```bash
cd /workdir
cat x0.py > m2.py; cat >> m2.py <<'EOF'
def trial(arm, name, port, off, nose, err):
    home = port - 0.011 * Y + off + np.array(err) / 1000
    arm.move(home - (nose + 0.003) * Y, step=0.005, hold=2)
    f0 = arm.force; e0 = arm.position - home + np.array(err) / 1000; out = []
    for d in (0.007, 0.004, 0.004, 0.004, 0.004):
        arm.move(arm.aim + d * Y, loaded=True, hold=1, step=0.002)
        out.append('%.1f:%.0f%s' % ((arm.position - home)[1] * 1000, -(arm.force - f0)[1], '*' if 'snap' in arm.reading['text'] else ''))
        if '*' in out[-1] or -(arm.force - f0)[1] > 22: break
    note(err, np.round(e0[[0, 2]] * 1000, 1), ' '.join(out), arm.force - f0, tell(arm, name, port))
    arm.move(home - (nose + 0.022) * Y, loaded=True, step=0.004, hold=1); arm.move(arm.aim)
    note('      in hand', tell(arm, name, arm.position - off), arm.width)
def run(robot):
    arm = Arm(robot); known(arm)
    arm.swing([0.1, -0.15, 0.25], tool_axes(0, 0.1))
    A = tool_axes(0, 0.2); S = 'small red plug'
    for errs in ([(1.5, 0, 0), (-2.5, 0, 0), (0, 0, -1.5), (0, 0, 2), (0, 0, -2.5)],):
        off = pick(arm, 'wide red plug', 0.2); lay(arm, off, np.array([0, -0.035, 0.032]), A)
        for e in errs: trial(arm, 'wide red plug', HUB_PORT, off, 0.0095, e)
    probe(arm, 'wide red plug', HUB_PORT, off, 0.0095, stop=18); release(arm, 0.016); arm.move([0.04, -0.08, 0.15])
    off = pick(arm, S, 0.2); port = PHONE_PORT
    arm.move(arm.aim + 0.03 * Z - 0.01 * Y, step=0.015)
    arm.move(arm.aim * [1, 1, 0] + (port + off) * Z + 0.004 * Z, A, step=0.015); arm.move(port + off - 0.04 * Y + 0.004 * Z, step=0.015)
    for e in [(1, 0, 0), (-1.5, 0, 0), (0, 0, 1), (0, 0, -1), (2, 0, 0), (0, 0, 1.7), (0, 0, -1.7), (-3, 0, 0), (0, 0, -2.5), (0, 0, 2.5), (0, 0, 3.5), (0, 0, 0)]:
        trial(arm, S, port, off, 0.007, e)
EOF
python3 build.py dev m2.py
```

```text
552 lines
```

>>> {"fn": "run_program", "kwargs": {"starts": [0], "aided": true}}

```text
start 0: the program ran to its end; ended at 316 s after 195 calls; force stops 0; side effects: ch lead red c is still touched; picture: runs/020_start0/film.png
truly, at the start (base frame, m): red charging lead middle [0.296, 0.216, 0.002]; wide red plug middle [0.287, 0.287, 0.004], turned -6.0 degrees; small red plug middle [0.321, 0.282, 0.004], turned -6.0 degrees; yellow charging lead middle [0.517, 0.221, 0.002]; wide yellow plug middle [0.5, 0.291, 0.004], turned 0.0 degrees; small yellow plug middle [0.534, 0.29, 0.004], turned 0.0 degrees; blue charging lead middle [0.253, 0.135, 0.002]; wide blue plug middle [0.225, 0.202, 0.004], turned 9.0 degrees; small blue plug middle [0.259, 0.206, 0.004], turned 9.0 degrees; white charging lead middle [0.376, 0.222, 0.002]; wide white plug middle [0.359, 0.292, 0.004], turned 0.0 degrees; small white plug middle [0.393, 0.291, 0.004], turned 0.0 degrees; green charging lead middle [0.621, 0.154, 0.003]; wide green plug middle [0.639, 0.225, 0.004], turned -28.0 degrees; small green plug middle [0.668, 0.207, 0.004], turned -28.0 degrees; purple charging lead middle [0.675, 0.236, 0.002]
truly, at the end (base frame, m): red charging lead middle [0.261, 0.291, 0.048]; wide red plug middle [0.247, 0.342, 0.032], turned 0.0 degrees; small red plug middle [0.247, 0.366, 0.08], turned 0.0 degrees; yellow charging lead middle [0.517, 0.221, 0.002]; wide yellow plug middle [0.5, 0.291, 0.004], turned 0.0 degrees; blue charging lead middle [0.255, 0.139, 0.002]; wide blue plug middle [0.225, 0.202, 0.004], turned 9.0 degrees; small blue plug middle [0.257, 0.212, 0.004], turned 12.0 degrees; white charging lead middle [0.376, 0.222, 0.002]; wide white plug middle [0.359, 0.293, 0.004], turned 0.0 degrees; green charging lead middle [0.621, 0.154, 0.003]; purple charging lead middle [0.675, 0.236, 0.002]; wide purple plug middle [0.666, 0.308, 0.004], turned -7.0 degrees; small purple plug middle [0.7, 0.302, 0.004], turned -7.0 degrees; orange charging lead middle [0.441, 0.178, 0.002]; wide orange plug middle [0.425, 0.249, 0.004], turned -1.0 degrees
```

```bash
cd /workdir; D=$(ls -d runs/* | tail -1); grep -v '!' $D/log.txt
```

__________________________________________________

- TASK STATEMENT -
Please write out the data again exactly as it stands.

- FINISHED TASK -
```bash
cd /workdir
cat x0.py > m2.py; cat >> m2.py <<'EOF'
def trial(arm, name, port, off, nose, err):
    home = port - 0.011 * Y + off + np.array(err) / 1000
    arm.move(home - (nose + 0.003) * Y, step=0.005, hold=2)
    f0 = arm.force; e0 = arm.position - home + np.array(err) / 1000; out = []
    for d in (0.007, 0.004, 0.004, 0.004, 0.004):
        arm.move(arm.aim + d * Y, loaded=True, hold=1, step=0.002)
        out.append('%.1f:%.0f%s' % ((arm.position - home)[1] * 1000, -(arm.force - f0)[1], '*' if 'snap' in arm.reading['text'] else ''))
        if '*' in out[-1] or -(arm.force - f0)[1] > 22: break
    note(err, np.round(e0[[0, 2]] * 1000, 1), ' '.join(out), arm.force - f0, tell(arm, name, port))
    arm.move(home - (nose + 0.022) * Y, loaded=True, step=0.004, hold=1); arm.move(arm.aim)
    note('      in hand', tell(arm, name, arm.position - off), arm.width)
def run(robot):
    arm = Arm(robot); known(arm)
    arm.swing([0.1, -0.15, 0.25], tool_axes(0, 0.1))
    A = tool_axes(0, 0.2); S = 'small red plug'
    for errs in ([(1.5, 0, 0), (-2.5, 0, 0), (0, 0, -1.5), (0, 0, 2), (0, 0, -2.5)],):
        off = pick(arm, 'wide red plug', 0.2); lay(arm, off, np.array([0, -0.035, 0.032]), A)
        for e in errs: trial(arm, 'wide red plug', HUB_PORT, off, 0.0095, e)
    probe(arm, 'wide red plug', HUB_PORT, off, 0.0095, stop=18); release(arm, 0.016); arm.move([0.04, -0.08, 0.15])
    off = pick(arm, S, 0.2); port = PHONE_PORT
    arm.move(arm.aim + 0.03 * Z - 0.01 * Y, step=0.015)
    arm.move(arm.aim * [1, 1, 0] + (port + off) * Z + 0.004 * Z, A, step=0.015); arm.move(port + off - 0.04 * Y + 0.004 * Z, step=0.015)
    for e in [(1, 0, 0), (-1.5, 0, 0), (0, 0, 1), (0, 0, -1), (2, 0, 0), (0, 0, 1.7), (0, 0, -1.7), (-3, 0, 0), (0, 0, -2.5), (0, 0, 2.5), (0, 0, 3.5), (0, 0, 0)]:
        trial(arm, S, port, off, 0.007, e)
EOF
python3 build.py dev m2.py
```

```text
552 lines
```

>>> {"fn": "run_program", "kwargs": {"starts": [0], "aided": true}}

```text
start 0: the program ran to its end; ended at 316 s after 195 calls; force stops 0; side effects: ch lead red c is still touched; picture: runs/020_start0/film.png
truly, at the start (base frame, m): red charging lead middle [0.296, 0.216, 0.002]; wide red plug middle [0.287, 0.287, 0.004], turned -6.0 degrees; small red plug middle [0.321, 0.282, 0.004], turned -6.0 degrees; yellow charging lead middle [0.517, 0.221, 0.002]; wide yellow plug middle [0.5, 0.291, 0.004], turned 0.0 degrees; small yellow plug middle [0.534, 0.29, 0.004], turned 0.0 degrees; blue charging lead middle [0.253, 0.135, 0.002]; wide blue plug middle [0.225, 0.202, 0.004], turned 9.0 degrees; small blue plug middle [0.259, 0.206, 0.004], turned 9.0 degrees; white charging lead middle [0.376, 0.222, 0.002]; wide white plug middle [0.359, 0.292, 0.004], turned 0.0 degrees; small white plug middle [0.393, 0.291, 0.004], turned 0.0 degrees; green charging lead middle [0.621, 0.154, 0.003]; wide green plug middle [0.639, 0.225, 0.004], turned -28.0 degrees; small green plug middle [0.668, 0.207, 0.004], turned -28.0 degrees; purple charging lead middle [0.675, 0.236, 0.002]
truly, at the end (base frame, m): red charging lead middle [0.261, 0.291, 0.048]; wide red plug middle [0.247, 0.342, 0.032], turned 0.0 degrees; small red plug middle [0.247, 0.366, 0.08], turned 0.0 degrees; yellow charging lead middle [0.517, 0.221, 0.002]; wide yellow plug middle [0.5, 0.291, 0.004], turned 0.0 degrees; blue charging lead middle [0.255, 0.139, 0.002]; wide blue plug middle [0.225, 0.202, 0.004], turned 9.0 degrees; small blue plug middle [0.257, 0.212, 0.004], turned 12.0 degrees; white charging lead middle [0.376, 0.222, 0.002]; wide white plug middle [0.359, 0.293, 0.004], turned 0.0 degrees; green charging lead middle [0.621, 0.154, 0.003]; purple charging lead middle [0.675, 0.236, 0.002]; wide purple plug middle [0.666, 0.308, 0.004], turned -7.0 degrees; small purple plug middle [0.7, 0.302, 0.004], turned -7.0 degrees; orange charging lead middle [0.441, 0.178, 0.002]; wide orange plug middle [0.425, 0.249, 0.004], turned -1.0 degrees
```

```bash
cd /workdir; D=$(ls -d runs/* | tail -1); grep -v '!' $D/log.txt
```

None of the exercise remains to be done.